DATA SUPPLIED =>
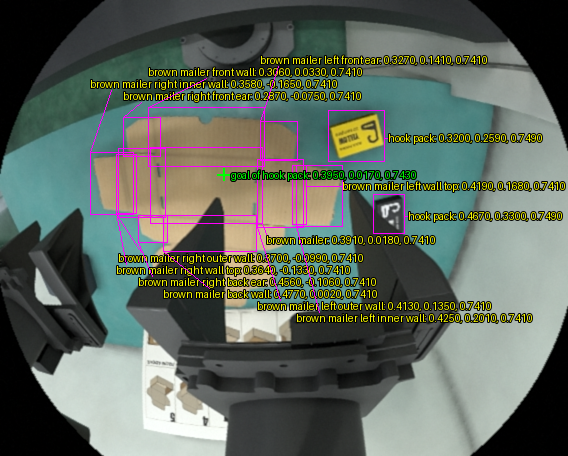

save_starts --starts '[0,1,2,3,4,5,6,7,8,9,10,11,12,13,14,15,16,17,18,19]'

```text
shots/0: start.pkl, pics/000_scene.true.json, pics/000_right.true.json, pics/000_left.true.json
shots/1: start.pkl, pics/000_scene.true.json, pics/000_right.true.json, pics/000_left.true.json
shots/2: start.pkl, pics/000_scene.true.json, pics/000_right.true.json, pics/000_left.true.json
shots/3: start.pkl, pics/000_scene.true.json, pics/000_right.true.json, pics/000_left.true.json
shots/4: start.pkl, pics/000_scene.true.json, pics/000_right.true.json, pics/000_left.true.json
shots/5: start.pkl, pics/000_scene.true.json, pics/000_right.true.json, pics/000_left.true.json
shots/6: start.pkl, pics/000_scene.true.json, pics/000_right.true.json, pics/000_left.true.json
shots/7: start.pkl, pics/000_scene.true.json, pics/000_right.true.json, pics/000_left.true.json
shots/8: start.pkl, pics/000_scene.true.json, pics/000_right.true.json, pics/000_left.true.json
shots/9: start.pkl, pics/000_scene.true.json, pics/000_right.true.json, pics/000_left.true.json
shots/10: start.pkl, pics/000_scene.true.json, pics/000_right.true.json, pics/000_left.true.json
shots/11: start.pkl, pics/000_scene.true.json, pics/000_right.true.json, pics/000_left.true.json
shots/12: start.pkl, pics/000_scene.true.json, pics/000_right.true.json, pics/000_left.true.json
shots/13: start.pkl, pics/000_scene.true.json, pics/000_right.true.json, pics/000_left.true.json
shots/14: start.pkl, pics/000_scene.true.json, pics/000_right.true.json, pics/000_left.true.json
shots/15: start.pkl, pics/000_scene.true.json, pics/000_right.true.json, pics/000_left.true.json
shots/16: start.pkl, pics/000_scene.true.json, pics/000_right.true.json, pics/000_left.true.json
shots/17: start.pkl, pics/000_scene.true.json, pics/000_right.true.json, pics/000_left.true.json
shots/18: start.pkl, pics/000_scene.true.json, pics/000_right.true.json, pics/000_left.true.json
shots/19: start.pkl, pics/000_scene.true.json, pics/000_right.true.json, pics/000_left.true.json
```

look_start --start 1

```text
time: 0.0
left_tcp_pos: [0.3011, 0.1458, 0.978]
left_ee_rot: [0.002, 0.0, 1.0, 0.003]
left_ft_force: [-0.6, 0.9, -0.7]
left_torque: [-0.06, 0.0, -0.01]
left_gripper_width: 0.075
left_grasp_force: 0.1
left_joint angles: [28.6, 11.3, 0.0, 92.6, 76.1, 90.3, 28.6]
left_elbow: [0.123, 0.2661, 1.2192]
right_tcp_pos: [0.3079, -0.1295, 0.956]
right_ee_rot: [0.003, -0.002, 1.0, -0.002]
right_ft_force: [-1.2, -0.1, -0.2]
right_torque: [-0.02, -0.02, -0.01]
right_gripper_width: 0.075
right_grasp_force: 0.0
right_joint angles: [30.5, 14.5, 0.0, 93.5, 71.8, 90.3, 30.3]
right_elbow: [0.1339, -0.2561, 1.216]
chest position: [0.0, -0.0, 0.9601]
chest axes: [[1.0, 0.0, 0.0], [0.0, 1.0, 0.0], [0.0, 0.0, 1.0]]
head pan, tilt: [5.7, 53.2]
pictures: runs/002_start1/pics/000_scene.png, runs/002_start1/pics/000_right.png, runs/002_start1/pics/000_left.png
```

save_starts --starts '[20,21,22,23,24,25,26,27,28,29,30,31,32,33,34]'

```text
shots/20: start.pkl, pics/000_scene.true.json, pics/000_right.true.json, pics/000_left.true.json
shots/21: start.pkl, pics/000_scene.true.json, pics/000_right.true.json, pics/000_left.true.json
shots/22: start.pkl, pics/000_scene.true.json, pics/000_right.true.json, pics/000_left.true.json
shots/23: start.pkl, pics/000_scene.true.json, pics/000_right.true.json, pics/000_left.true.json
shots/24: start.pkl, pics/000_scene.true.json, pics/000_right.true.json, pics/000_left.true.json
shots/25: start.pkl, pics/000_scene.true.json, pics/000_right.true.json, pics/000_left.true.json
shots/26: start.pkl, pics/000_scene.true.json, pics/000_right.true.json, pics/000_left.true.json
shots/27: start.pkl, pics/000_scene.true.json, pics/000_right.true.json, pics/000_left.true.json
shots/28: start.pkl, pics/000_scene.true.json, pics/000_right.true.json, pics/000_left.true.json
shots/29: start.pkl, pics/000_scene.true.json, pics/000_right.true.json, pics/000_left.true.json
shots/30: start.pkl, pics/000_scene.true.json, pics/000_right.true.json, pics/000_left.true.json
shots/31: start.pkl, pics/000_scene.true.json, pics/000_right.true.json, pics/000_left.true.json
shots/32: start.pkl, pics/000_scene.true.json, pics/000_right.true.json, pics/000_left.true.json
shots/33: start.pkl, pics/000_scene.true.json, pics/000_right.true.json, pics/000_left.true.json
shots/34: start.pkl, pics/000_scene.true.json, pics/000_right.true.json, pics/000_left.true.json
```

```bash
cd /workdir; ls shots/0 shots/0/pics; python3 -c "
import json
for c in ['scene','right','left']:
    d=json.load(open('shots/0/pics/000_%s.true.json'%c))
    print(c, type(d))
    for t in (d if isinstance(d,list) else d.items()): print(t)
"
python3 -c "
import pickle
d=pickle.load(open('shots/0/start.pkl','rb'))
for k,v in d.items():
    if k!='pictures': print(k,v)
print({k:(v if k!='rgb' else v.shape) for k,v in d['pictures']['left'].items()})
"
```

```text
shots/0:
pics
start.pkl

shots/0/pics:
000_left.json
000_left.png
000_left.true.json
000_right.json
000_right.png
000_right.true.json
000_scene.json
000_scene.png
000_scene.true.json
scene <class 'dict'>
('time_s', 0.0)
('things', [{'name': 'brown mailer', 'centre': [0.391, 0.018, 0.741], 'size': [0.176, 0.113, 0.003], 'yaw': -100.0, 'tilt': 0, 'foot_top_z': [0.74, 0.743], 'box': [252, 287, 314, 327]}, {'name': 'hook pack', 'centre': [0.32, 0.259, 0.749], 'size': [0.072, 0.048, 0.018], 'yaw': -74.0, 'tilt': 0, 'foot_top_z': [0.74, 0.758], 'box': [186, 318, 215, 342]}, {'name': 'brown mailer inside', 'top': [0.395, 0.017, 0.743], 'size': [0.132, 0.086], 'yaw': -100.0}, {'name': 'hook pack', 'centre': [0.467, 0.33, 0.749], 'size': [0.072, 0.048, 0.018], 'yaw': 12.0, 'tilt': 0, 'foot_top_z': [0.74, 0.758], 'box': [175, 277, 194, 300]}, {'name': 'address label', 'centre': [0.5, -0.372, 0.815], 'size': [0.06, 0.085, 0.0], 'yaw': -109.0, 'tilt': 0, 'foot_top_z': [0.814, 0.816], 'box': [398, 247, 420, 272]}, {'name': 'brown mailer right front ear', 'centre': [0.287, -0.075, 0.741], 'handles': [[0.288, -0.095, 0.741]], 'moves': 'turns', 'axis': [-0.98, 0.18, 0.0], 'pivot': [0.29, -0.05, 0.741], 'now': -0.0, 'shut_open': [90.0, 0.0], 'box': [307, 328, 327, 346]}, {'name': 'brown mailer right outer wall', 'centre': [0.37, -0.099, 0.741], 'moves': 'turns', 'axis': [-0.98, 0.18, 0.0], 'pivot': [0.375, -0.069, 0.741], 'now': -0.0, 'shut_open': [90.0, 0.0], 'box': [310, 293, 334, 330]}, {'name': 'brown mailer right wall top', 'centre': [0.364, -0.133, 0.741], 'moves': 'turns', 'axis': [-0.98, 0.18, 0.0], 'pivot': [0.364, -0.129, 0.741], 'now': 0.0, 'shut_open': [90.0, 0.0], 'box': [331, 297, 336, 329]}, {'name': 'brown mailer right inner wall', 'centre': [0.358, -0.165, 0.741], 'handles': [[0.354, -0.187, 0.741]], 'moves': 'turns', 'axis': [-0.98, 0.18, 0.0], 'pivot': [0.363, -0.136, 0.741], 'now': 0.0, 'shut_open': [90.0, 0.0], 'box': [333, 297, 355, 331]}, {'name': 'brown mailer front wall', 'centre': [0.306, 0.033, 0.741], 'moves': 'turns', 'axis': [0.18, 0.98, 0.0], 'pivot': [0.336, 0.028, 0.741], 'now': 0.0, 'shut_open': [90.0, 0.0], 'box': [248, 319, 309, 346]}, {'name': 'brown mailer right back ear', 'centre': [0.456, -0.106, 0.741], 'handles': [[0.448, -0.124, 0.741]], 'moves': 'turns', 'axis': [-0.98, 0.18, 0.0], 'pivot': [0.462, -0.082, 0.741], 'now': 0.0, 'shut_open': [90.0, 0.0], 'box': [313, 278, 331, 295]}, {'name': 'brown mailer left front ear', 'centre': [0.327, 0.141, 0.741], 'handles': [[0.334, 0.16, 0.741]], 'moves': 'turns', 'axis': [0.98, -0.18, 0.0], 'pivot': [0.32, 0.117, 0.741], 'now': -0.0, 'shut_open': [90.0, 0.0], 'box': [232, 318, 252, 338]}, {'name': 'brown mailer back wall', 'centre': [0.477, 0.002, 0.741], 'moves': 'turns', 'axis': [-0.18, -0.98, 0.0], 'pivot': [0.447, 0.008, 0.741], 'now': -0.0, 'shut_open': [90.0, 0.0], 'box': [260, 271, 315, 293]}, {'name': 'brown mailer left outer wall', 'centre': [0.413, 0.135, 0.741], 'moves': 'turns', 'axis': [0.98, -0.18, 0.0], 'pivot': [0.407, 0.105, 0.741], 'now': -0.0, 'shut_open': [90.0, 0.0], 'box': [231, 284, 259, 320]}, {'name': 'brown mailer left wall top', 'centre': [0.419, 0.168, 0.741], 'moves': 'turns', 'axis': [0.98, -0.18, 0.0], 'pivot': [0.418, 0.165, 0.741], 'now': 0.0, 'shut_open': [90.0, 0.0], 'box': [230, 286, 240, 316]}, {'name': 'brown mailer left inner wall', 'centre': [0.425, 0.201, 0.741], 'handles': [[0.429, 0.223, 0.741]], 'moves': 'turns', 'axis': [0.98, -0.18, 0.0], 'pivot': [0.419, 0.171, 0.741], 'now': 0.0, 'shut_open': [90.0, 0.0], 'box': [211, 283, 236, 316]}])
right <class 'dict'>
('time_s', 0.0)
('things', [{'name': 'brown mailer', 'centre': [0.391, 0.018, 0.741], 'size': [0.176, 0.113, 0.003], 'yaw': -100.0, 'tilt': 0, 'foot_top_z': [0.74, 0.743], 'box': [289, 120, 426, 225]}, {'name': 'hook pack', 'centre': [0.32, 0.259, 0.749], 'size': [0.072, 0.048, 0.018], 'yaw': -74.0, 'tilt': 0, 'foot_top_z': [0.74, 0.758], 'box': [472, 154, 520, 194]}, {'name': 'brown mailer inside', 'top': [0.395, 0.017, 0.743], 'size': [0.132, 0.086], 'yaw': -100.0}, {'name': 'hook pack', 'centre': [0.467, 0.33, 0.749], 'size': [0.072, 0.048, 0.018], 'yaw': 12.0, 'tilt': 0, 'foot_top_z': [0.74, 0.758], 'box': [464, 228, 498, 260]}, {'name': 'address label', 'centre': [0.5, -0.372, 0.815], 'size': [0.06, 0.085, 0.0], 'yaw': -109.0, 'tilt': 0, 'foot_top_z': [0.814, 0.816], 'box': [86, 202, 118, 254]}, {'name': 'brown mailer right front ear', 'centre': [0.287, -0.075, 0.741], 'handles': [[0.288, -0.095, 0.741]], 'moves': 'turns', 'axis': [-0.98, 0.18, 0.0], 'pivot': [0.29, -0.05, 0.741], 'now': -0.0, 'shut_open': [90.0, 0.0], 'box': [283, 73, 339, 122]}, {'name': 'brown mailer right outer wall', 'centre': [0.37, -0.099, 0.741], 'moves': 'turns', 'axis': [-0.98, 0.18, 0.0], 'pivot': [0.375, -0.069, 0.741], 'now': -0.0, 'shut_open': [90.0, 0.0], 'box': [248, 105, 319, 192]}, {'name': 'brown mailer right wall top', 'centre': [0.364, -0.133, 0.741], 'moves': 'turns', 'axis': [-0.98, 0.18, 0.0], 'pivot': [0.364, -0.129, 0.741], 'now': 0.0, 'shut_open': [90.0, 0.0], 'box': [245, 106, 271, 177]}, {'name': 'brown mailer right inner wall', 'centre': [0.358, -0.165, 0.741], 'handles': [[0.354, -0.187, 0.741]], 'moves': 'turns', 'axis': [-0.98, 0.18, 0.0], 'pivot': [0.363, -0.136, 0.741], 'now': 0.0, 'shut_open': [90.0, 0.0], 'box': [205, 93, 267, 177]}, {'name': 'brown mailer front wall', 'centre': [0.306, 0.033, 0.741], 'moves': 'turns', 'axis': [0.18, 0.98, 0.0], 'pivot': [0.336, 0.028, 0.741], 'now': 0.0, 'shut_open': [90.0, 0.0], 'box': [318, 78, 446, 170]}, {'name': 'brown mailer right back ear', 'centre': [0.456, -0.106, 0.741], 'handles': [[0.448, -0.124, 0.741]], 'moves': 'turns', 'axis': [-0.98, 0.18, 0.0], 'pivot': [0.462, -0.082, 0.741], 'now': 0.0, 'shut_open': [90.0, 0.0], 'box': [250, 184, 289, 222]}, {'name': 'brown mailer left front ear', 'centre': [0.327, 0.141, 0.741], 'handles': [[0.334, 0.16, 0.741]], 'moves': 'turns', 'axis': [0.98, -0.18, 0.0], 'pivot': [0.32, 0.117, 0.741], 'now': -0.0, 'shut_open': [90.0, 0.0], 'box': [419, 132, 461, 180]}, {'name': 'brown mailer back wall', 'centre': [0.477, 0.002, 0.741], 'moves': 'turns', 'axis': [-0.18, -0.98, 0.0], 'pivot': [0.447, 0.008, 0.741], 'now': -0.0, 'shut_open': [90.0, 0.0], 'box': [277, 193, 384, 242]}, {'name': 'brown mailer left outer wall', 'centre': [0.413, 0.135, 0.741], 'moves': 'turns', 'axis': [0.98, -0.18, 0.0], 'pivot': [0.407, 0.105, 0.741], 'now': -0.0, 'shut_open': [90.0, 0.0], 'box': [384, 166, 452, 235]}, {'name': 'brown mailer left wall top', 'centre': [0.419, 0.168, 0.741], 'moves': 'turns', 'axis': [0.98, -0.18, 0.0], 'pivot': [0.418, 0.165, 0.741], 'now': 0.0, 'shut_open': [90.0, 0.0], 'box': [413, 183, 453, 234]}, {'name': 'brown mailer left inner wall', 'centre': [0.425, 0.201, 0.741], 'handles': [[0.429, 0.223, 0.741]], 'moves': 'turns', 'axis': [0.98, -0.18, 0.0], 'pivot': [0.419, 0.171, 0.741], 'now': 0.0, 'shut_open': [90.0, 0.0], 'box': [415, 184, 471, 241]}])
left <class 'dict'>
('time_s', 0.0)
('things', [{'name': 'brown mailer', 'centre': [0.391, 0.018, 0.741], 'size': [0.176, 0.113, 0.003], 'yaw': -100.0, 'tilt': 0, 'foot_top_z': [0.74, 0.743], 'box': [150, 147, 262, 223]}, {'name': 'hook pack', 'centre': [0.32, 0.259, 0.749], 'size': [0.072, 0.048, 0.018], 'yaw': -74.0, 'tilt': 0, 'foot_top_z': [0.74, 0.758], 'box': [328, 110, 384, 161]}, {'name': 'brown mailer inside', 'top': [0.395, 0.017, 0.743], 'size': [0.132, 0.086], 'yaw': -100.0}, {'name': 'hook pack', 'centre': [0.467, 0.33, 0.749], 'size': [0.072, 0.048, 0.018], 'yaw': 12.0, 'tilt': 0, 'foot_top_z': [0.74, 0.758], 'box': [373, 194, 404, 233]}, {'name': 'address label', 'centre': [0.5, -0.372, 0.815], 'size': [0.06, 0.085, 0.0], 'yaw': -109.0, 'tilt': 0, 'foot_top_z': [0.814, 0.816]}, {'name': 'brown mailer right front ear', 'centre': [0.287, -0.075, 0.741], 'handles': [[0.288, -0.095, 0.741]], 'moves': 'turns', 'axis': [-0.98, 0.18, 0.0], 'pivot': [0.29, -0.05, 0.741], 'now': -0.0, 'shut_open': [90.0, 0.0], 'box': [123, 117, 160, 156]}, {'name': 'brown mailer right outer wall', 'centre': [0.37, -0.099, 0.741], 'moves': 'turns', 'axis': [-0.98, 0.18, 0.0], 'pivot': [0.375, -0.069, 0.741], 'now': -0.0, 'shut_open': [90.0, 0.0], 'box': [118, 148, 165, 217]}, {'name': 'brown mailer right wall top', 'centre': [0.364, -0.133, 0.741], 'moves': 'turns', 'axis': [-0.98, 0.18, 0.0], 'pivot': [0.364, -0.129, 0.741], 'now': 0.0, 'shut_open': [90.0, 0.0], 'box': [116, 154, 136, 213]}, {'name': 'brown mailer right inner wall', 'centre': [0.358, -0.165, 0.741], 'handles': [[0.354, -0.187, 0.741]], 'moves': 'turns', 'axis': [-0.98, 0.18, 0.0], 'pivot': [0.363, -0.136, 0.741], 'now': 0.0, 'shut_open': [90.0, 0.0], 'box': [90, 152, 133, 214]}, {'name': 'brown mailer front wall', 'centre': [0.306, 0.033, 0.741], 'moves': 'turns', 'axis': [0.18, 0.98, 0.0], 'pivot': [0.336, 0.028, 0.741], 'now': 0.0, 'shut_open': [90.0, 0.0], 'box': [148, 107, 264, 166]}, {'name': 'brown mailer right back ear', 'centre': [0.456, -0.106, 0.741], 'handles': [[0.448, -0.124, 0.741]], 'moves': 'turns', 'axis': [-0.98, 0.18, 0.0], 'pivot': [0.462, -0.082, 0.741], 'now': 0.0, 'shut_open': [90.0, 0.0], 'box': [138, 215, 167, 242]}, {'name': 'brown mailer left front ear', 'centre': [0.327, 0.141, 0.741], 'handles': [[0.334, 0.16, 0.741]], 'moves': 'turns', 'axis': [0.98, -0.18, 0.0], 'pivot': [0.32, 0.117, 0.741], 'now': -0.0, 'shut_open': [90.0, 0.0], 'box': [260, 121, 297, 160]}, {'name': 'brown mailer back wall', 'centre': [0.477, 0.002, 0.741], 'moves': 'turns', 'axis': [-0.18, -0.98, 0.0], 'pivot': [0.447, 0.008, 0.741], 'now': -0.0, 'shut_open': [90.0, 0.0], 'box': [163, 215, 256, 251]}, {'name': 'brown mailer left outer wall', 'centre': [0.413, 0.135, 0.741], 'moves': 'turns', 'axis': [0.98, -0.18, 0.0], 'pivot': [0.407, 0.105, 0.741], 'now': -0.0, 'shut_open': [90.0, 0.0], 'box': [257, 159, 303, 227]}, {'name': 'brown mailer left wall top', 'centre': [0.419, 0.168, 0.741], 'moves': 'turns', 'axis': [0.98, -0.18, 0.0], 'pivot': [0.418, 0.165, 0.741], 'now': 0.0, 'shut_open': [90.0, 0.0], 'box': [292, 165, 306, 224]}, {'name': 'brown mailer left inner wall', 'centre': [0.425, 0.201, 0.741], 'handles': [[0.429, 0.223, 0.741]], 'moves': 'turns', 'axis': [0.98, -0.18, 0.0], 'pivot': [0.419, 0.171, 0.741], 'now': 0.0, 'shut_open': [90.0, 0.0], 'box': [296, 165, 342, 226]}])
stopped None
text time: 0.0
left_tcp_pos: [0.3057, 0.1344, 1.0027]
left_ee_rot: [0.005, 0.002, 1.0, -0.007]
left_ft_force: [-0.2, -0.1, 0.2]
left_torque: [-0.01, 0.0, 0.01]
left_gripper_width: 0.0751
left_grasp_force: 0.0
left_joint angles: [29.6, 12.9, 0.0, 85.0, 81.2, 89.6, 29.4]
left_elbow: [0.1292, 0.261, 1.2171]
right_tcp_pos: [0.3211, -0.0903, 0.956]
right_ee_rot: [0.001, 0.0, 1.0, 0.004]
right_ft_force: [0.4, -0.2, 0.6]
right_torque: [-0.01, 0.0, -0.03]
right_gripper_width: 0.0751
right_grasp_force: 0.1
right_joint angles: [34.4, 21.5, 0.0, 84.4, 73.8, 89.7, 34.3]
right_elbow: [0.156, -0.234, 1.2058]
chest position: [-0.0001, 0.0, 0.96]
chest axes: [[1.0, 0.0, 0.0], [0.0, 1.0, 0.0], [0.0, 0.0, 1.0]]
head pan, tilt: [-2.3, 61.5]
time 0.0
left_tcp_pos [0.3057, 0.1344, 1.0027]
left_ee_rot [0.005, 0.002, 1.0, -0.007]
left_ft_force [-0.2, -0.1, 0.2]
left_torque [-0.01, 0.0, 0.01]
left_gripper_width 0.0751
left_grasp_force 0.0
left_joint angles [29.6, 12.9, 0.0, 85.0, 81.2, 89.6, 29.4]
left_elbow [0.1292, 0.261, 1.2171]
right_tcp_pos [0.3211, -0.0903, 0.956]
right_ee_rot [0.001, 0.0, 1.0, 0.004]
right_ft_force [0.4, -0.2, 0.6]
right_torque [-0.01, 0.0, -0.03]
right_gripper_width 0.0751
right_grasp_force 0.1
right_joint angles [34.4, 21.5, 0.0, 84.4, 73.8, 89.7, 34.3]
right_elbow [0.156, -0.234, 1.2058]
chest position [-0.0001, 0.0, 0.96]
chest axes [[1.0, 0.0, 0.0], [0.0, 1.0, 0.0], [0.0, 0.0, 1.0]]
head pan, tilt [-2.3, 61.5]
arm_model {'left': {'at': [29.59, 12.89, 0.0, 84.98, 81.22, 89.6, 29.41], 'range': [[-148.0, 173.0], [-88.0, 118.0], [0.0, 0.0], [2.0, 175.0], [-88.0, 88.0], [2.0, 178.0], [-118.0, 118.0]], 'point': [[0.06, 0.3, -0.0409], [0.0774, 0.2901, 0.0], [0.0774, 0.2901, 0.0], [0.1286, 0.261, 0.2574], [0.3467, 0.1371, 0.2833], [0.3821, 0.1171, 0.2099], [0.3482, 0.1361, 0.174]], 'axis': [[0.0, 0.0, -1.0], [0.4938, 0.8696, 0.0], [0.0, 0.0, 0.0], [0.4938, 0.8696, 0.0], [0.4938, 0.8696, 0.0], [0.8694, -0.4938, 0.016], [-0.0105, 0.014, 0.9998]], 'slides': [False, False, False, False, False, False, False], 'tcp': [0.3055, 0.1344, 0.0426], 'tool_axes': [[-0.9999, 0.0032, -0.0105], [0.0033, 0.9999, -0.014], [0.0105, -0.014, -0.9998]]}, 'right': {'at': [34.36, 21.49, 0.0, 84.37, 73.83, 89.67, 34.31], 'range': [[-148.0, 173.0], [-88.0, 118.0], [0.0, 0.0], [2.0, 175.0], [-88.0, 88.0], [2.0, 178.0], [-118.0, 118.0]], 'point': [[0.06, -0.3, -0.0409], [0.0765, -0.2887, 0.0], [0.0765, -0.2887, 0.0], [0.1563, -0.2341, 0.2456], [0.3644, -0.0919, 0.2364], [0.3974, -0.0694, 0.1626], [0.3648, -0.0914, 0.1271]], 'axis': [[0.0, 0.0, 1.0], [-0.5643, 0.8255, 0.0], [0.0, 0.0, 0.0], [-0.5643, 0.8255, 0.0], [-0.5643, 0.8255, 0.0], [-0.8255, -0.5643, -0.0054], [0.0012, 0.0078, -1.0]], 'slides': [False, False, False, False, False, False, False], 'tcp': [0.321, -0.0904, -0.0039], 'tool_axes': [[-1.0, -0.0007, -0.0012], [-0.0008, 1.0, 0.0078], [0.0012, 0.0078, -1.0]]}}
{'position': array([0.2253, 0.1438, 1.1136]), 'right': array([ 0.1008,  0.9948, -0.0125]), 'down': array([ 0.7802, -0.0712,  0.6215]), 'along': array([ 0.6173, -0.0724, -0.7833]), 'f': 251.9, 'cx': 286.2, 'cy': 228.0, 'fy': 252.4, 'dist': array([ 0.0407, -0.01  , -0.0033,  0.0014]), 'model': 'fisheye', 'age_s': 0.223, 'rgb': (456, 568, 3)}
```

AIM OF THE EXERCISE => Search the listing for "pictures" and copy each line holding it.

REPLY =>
pictures: runs/002_start1/pics/000_scene.png, runs/002_start1/pics/000_right.png, runs/002_start1/pics/000_left.png
    if k!='pictures': print(k,v)
print({k:(v if k!='rgb' else v.shape) for k,v in d['pictures']['left'].items()})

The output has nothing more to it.